Ini Kronologi Hilangnya 4 Nelayan Gorontalo Utara

Ini Kronologi Hilangnya 4 Nelayan Gorontalo Utara

17/07/2021 14:40 0 By Maman

Nelayan Hilang di Gorontalo Utara (1)

Personil dari Ditpolairud Polda Gorontalo, Basarnas Gorontalo Pos Sar Kwandang dan Tim SAR Gabungan saat melakukan pencarian terhadap 4 nelayan yang dilaporkan hilang sejak Jum’at (16/7/2021). (foto:istimewa)

Hulondalo.id – Hilangnya 4 nelayan atau Anak Buah Kapal (ABK) saat melaut di Gorontalo Utara, berawal dari salah seorang ABK yang hendak menguras air dari perahu kecil (ayuda), yang biasa digunakan untuk mengatur jaring ikan saat dilepas dari kapal besar.

Danpal KP XXIX-200-1/Sumalata, Aipda Ahmad Giante mengatakan, Jumat (16/7/2021) sekitar pukul 08.10 wita, salah seorang ABK MINA MARITIM-138, Samsul Basurapa menguras iar diperahu kecil (Ayuda).

Kemudian rekannya, Febri Kohangia melompat dari kapal, bermaksud menolong Samsul, untuk menguras air perahu tersebut. Saat itu gelombang tinggi disertai angin kencang mulai menghantam perahu kecil.

“Bersamaan dengan itu, KM MINA MARITIM-138 mengalami kerusakan hidrolik yang menyebabkan setir/kemudi kapal tidak bisa dibelokkan,” kata Ahmad.

Melihat itu, 2 ABK lainya masing-masing, Iswandi Paputungan dan Harun Basurapa, melompat dari kapal untuk memberikan pelampung/life jacket kepada dua rekannya.

Saat hidrolik kapal sudah bisa digunakan setelah diperbaiki, Nahkoda Adhan Datuwela, memutar balik kapal untuk menghampiri 4 ABKnya yang masih dilaut. Namun sayang, ke 4 ABK tersebut, sudah tidak ketahui lagi posisinya.

4 nelayan yang dilaporkan hilang di Gorontalo Utara.

Gelombang tinggi dan hujan lebat disertai angin kencang membuat jarak pandang sangat terbatas.

“Menurut keterangan nahkoda kapal, hanya 3 orang ABK menggunakan pelampung/life jacket,” ujar Ahmad.

Sementara itu, Ditpolairud Polda Gorontalo, Basarnas Gorontalo Pos Sar Kwandang dan Tim SAR gabungan lainya, sudah melakukan pencarian sejak Jumat sore kemarin.

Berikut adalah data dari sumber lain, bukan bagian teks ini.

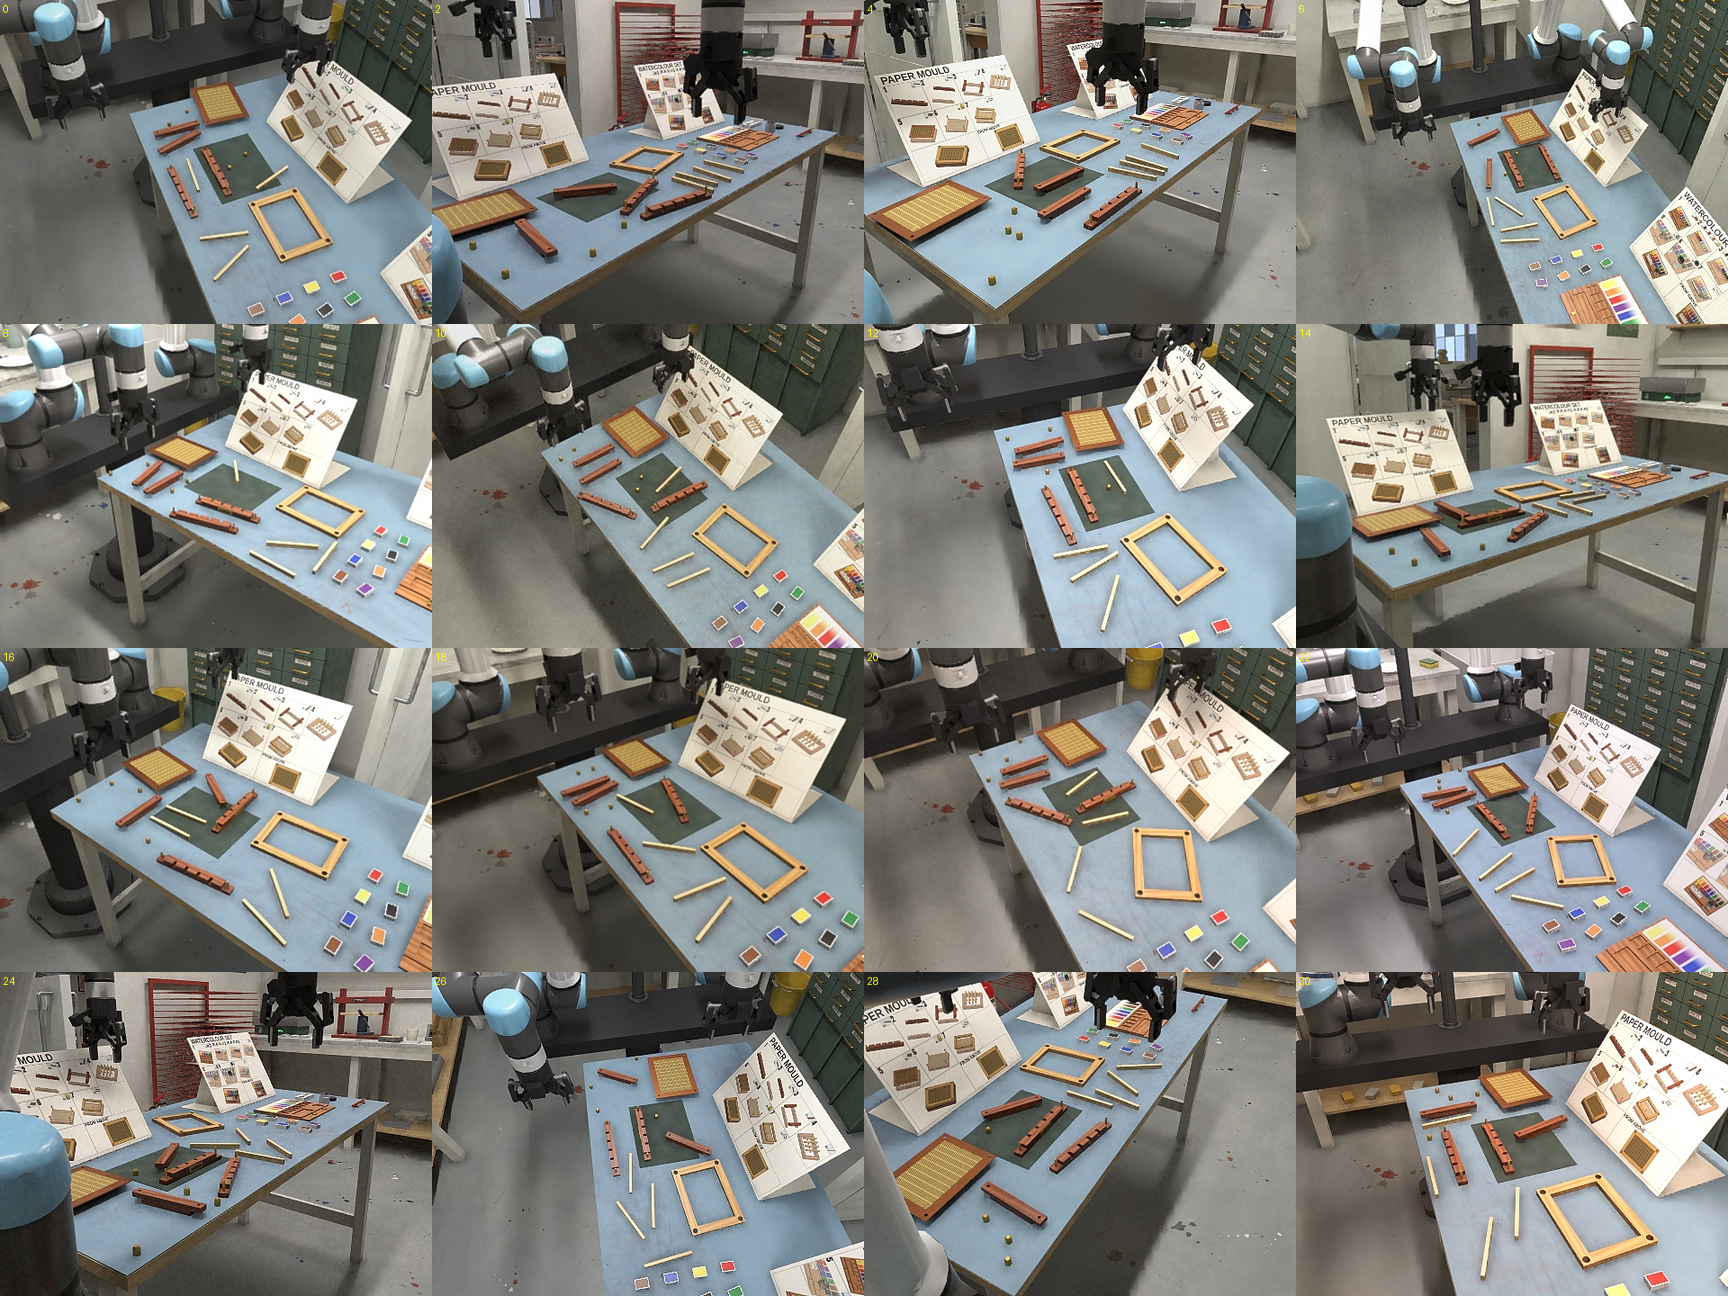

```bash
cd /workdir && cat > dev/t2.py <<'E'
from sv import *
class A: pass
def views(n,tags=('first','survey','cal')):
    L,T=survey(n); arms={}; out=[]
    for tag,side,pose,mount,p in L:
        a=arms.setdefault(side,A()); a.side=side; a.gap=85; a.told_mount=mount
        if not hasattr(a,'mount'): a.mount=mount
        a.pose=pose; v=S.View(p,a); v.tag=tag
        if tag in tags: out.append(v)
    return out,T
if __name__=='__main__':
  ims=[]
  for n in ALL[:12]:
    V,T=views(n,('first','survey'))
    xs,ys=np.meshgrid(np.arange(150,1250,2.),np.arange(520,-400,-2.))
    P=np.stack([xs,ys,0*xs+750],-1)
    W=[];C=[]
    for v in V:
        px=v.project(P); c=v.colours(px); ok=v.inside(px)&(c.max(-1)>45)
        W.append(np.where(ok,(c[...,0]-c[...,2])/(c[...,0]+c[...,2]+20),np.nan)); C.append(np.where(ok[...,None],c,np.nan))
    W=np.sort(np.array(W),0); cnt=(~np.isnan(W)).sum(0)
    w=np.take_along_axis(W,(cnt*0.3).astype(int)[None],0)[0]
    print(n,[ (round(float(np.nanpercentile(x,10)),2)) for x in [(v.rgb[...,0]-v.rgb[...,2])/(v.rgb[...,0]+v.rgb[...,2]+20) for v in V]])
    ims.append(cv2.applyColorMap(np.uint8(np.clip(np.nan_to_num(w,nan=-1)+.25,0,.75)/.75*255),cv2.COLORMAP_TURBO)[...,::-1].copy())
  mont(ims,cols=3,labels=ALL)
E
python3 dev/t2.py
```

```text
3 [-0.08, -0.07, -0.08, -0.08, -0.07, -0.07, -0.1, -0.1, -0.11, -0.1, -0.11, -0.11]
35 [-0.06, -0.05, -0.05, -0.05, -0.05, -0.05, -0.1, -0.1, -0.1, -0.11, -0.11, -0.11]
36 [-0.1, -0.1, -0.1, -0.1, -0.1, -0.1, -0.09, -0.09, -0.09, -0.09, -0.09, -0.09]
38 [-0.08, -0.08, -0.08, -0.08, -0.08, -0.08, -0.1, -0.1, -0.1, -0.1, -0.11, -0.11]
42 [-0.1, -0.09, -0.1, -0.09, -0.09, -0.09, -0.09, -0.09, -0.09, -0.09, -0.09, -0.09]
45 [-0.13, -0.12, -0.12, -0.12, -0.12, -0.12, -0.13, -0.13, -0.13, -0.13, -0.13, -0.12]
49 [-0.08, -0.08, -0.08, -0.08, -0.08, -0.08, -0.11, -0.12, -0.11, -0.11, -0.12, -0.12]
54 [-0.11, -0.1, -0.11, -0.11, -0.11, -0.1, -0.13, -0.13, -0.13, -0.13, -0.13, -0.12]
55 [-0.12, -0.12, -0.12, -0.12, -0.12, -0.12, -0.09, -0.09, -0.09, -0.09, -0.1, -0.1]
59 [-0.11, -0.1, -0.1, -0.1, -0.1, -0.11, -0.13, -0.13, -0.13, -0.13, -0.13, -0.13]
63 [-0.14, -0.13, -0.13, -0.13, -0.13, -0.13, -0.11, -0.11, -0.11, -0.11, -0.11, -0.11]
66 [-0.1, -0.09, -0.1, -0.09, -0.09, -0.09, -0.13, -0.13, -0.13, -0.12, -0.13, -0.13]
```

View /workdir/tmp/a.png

Pencarian dihentikan sementara mengingat waktu dan kondisi cuaca yang tidak bersahabat, dan direncanakan akan dilanjutkan pagi ini.

Informasi lain yang diperoleh dari anggota TAGANA Gorontalo Utara, Angki, peristiwa tersebut terjadi disekitar 15 Mil dari pulau Raja Gorontalo Utara.

Ke 4 nelayan atau ABK tersebut masing-masing, Samsul Basurapa, Febri Kohangia, Iswandi Paputungan dan Harun Basurapa. (Prin)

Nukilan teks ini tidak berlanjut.